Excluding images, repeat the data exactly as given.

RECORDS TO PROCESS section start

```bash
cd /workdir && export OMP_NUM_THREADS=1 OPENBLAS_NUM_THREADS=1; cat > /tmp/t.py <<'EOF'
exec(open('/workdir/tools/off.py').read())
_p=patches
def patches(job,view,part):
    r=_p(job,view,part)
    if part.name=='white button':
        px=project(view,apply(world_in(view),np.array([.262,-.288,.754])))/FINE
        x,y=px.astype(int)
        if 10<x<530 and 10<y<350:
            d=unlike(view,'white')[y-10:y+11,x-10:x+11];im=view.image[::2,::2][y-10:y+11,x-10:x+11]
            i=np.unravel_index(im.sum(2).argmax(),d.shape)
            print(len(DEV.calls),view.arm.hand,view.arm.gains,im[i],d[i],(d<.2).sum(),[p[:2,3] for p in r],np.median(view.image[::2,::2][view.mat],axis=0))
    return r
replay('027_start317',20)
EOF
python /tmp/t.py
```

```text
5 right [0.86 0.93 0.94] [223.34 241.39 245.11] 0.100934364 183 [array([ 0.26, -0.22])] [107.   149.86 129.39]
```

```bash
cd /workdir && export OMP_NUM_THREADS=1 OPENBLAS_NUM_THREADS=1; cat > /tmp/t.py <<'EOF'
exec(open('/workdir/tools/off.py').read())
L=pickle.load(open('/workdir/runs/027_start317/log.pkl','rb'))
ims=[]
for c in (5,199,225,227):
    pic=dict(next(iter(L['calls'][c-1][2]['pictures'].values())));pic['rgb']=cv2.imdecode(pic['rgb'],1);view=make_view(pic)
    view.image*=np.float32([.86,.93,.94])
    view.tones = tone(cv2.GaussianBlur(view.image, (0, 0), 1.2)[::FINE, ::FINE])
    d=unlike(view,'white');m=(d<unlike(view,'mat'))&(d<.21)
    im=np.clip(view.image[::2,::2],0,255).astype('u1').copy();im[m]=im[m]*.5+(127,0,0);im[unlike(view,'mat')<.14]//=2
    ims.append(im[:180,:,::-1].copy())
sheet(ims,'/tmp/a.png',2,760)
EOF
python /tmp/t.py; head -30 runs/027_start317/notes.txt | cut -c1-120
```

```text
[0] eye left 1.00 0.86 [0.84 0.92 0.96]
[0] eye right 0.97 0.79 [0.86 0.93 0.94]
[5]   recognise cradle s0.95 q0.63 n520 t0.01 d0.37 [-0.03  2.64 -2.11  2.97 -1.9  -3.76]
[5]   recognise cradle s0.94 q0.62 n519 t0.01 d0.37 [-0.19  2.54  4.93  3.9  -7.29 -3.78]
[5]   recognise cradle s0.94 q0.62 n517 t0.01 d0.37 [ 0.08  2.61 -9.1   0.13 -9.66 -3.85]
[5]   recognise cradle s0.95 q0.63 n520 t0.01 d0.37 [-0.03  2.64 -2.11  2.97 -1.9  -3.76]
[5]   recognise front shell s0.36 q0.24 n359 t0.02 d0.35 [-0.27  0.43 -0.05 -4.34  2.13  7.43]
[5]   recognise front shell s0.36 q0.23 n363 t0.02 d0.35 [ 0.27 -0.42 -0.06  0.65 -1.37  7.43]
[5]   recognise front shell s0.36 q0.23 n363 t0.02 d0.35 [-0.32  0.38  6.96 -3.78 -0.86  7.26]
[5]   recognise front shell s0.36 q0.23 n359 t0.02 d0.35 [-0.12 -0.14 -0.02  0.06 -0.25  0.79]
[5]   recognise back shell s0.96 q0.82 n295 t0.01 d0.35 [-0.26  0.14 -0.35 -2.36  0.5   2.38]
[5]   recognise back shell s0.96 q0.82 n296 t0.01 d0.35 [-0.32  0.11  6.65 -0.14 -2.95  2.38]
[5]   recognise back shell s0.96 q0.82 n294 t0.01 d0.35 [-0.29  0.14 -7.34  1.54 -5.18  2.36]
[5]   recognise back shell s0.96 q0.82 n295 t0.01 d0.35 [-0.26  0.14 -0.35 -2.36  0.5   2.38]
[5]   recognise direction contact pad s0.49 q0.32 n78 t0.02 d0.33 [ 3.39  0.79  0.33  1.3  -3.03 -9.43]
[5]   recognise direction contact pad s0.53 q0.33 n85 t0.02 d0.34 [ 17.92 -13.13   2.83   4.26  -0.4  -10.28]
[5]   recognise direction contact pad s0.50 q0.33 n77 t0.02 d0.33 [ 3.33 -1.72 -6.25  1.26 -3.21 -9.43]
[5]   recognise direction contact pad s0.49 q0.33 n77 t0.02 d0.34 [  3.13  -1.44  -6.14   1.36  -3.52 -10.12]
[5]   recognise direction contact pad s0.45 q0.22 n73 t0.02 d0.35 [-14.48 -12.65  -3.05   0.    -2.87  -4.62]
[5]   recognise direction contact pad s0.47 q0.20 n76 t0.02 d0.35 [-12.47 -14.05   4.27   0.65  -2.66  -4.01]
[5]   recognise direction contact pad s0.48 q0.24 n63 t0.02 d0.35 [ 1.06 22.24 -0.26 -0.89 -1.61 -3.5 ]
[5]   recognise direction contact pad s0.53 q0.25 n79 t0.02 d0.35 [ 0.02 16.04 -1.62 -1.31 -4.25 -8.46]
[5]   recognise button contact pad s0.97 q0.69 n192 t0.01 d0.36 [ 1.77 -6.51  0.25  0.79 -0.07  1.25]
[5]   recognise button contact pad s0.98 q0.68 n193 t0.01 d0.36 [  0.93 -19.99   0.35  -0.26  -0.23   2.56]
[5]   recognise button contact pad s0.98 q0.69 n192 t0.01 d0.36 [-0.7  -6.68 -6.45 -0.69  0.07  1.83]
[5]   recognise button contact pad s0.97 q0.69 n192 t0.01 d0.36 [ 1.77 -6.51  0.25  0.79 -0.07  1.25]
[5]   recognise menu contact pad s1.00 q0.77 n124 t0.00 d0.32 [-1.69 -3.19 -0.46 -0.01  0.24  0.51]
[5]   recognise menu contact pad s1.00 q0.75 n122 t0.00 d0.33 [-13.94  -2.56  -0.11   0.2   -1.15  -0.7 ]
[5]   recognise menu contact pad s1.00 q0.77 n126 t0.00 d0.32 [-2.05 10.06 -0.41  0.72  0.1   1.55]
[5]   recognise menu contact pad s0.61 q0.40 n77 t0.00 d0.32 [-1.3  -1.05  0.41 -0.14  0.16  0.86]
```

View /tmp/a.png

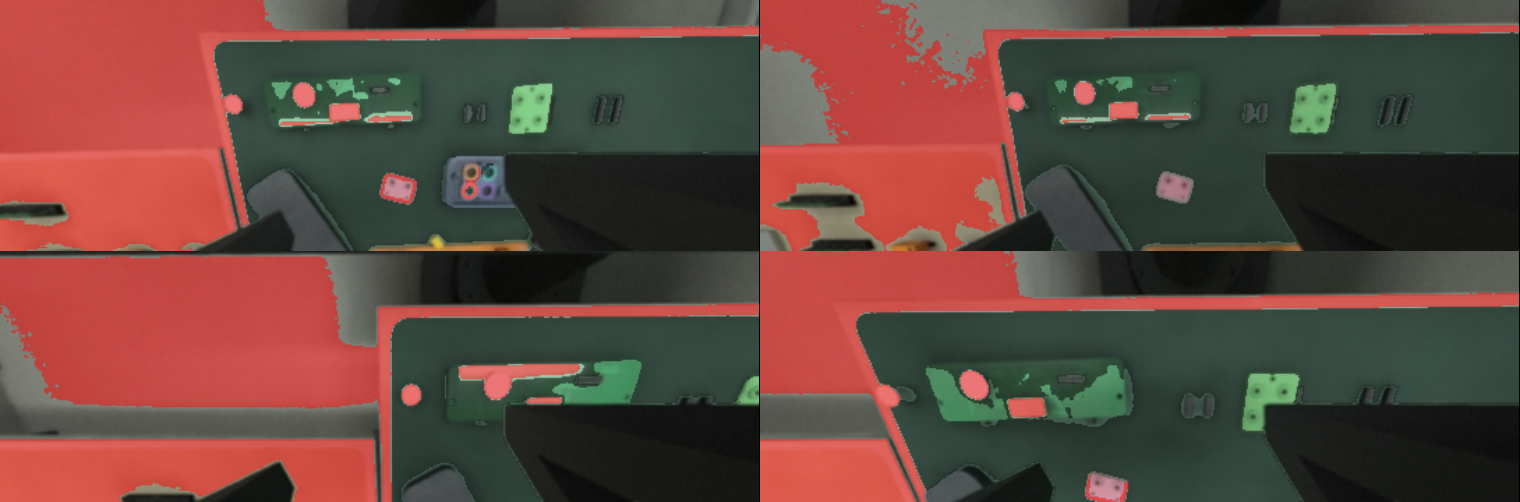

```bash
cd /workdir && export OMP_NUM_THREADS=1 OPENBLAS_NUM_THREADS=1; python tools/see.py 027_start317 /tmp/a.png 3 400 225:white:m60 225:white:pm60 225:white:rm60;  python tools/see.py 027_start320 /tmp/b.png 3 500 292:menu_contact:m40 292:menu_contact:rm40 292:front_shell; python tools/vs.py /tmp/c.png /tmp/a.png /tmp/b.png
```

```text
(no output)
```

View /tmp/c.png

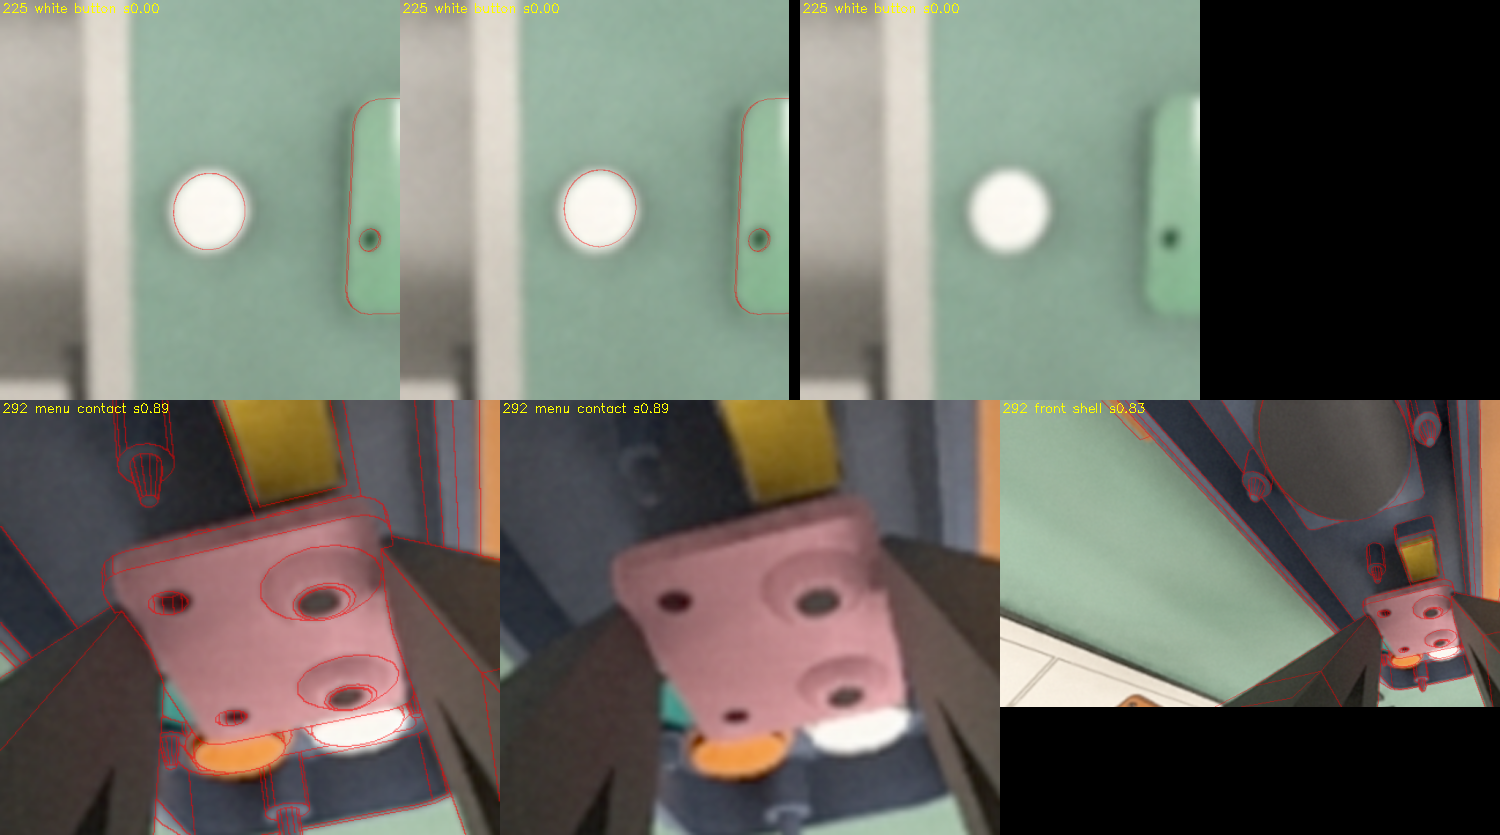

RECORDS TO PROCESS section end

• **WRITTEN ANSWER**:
```bash
cd /workdir && export OMP_NUM_THREADS=1 OPENBLAS_NUM_THREADS=1; cat > /tmp/t.py <<'EOF'
exec(open('/workdir/tools/off.py').read())
_p=patches
def patches(job,view,part):
    r=_p(job,view,part)
    if part.name=='white button':
        px=project(view,apply(world_in(view),np.array([.262,-.288,.754])))/FINE
        x,y=px.astype(int)
        if 10<x<530 and 10<y<350:
            d=unlike(view,'white')[y-10:y+11,x-10:x+11];im=view.image[::2,::2][y-10:y+11,x-10:x+11]
            i=np.unravel_index(im.sum(2).argmax(),d.shape)
            print(len(DEV.calls),view.arm.hand,view.arm.gains,im[i],d[i],(d<.2).sum(),[p[:2,3] for p in r],np.median(view.image[::2,::2][view.mat],axis=0))
    return r
replay('027_start317',20)
EOF
python /tmp/t.py
```

```text
5 right [0.86 0.93 0.94] [223.34 241.39 245.11] 0.100934364 183 [array([ 0.26, -0.22])] [107.   149.86 129.39]
```

```bash
cd /workdir && export OMP_NUM_THREADS=1 OPENBLAS_NUM_THREADS=1; cat > /tmp/t.py <<'EOF'
exec(open('/workdir/tools/off.py').read())
L=pickle.load(open('/workdir/runs/027_start317/log.pkl','rb'))
ims=[]
for c in (5,199,225,227):
    pic=dict(next(iter(L['calls'][c-1][2]['pictures'].values())));pic['rgb']=cv2.imdecode(pic['rgb'],1);view=make_view(pic)
    view.image*=np.float32([.86,.93,.94])
    view.tones = tone(cv2.GaussianBlur(view.image, (0, 0), 1.2)[::FINE, ::FINE])
    d=unlike(view,'white');m=(d<unlike(view,'mat'))&(d<.21)
    im=np.clip(view.image[::2,::2],0,255).astype('u1').copy();im[m]=im[m]*.5+(127,0,0);im[unlike(view,'mat')<.14]//=2
    ims.append(im[:180,:,::-1].copy())
sheet(ims,'/tmp/a.png',2,760)
EOF
python /tmp/t.py; head -30 runs/027_start317/notes.txt | cut -c1-120
```

```text
[0] eye left 1.00 0.86 [0.84 0.92 0.96]
[0] eye right 0.97 0.79 [0.86 0.93 0.94]
[5]   recognise cradle s0.95 q0.63 n520 t0.01 d0.37 [-0.03  2.64 -2.11  2.97 -1.9  -3.76]
[5]   recognise cradle s0.94 q0.62 n519 t0.01 d0.37 [-0.19  2.54  4.93  3.9  -7.29 -3.78]
[5]   recognise cradle s0.94 q0.62 n517 t0.01 d0.37 [ 0.08  2.61 -9.1   0.13 -9.66 -3.85]
[5]   recognise cradle s0.95 q0.63 n520 t0.01 d0.37 [-0.03  2.64 -2.11  2.97 -1.9  -3.76]
[5]   recognise front shell s0.36 q0.24 n359 t0.02 d0.35 [-0.27  0.43 -0.05 -4.34  2.13  7.43]
[5]   recognise front shell s0.36 q0.23 n363 t0.02 d0.35 [ 0.27 -0.42 -0.06  0.65 -1.37  7.43]
[5]   recognise front shell s0.36 q0.23 n363 t0.02 d0.35 [-0.32  0.38  6.96 -3.78 -0.86  7.26]
[5]   recognise front shell s0.36 q0.23 n359 t0.02 d0.35 [-0.12 -0.14 -0.02  0.06 -0.25  0.79]
[5]   recognise back shell s0.96 q0.82 n295 t0.01 d0.35 [-0.26  0.14 -0.35 -2.36  0.5   2.38]
[5]   recognise back shell s0.96 q0.82 n296 t0.01 d0.35 [-0.32  0.11  6.65 -0.14 -2.95  2.38]
[5]   recognise back shell s0.96 q0.82 n294 t0.01 d0.35 [-0.29  0.14 -7.34  1.54 -5.18  2.36]
[5]   recognise back shell s0.96 q0.82 n295 t0.01 d0.35 [-0.26  0.14 -0.35 -2.36  0.5   2.38]
[5]   recognise direction contact pad s0.49 q0.32 n78 t0.02 d0.33 [ 3.39  0.79  0.33  1.3  -3.03 -9.43]
[5]   recognise direction contact pad s0.53 q0.33 n85 t0.02 d0.34 [ 17.92 -13.13   2.83   4.26  -0.4  -10.28]
[5]   recognise direction contact pad s0.50 q0.33 n77 t0.02 d0.33 [ 3.33 -1.72 -6.25  1.26 -3.21 -9.43]
[5]   recognise direction contact pad s0.49 q0.33 n77 t0.02 d0.34 [  3.13  -1.44  -6.14   1.36  -3.52 -10.12]
[5]   recognise direction contact pad s0.45 q0.22 n73 t0.02 d0.35 [-14.48 -12.65  -3.05   0.    -2.87  -4.62]
[5]   recognise direction contact pad s0.47 q0.20 n76 t0.02 d0.35 [-12.47 -14.05   4.27   0.65  -2.66  -4.01]
[5]   recognise direction contact pad s0.48 q0.24 n63 t0.02 d0.35 [ 1.06 22.24 -0.26 -0.89 -1.61 -3.5 ]
[5]   recognise direction contact pad s0.53 q0.25 n79 t0.02 d0.35 [ 0.02 16.04 -1.62 -1.31 -4.25 -8.46]
[5]   recognise button contact pad s0.97 q0.69 n192 t0.01 d0.36 [ 1.77 -6.51  0.25  0.79 -0.07  1.25]
[5]   recognise button contact pad s0.98 q0.68 n193 t0.01 d0.36 [  0.93 -19.99   0.35  -0.26  -0.23   2.56]
[5]   recognise button contact pad s0.98 q0.69 n192 t0.01 d0.36 [-0.7  -6.68 -6.45 -0.69  0.07  1.83]
[5]   recognise button contact pad s0.97 q0.69 n192 t0.01 d0.36 [ 1.77 -6.51  0.25  0.79 -0.07  1.25]
[5]   recognise menu contact pad s1.00 q0.77 n124 t0.00 d0.32 [-1.69 -3.19 -0.46 -0.01  0.24  0.51]
[5]   recognise menu contact pad s1.00 q0.75 n122 t0.00 d0.33 [-13.94  -2.56  -0.11   0.2   -1.15  -0.7 ]
[5]   recognise menu contact pad s1.00 q0.77 n126 t0.00 d0.32 [-2.05 10.06 -0.41  0.72  0.1   1.55]
[5]   recognise menu contact pad s0.61 q0.40 n77 t0.00 d0.32 [-1.3  -1.05  0.41 -0.14  0.16  0.86]
```

View /tmp/a.png


```bash
cd /workdir && export OMP_NUM_THREADS=1 OPENBLAS_NUM_THREADS=1; python tools/see.py 027_start317 /tmp/a.png 3 400 225:white:m60 225:white:pm60 225:white:rm60;  python tools/see.py 027_start320 /tmp/b.png 3 500 292:menu_contact:m40 292:menu_contact:rm40 292:front_shell; python tools/vs.py /tmp/c.png /tmp/a.png /tmp/b.png
```

```text
(no output)
```

View /tmp/c.png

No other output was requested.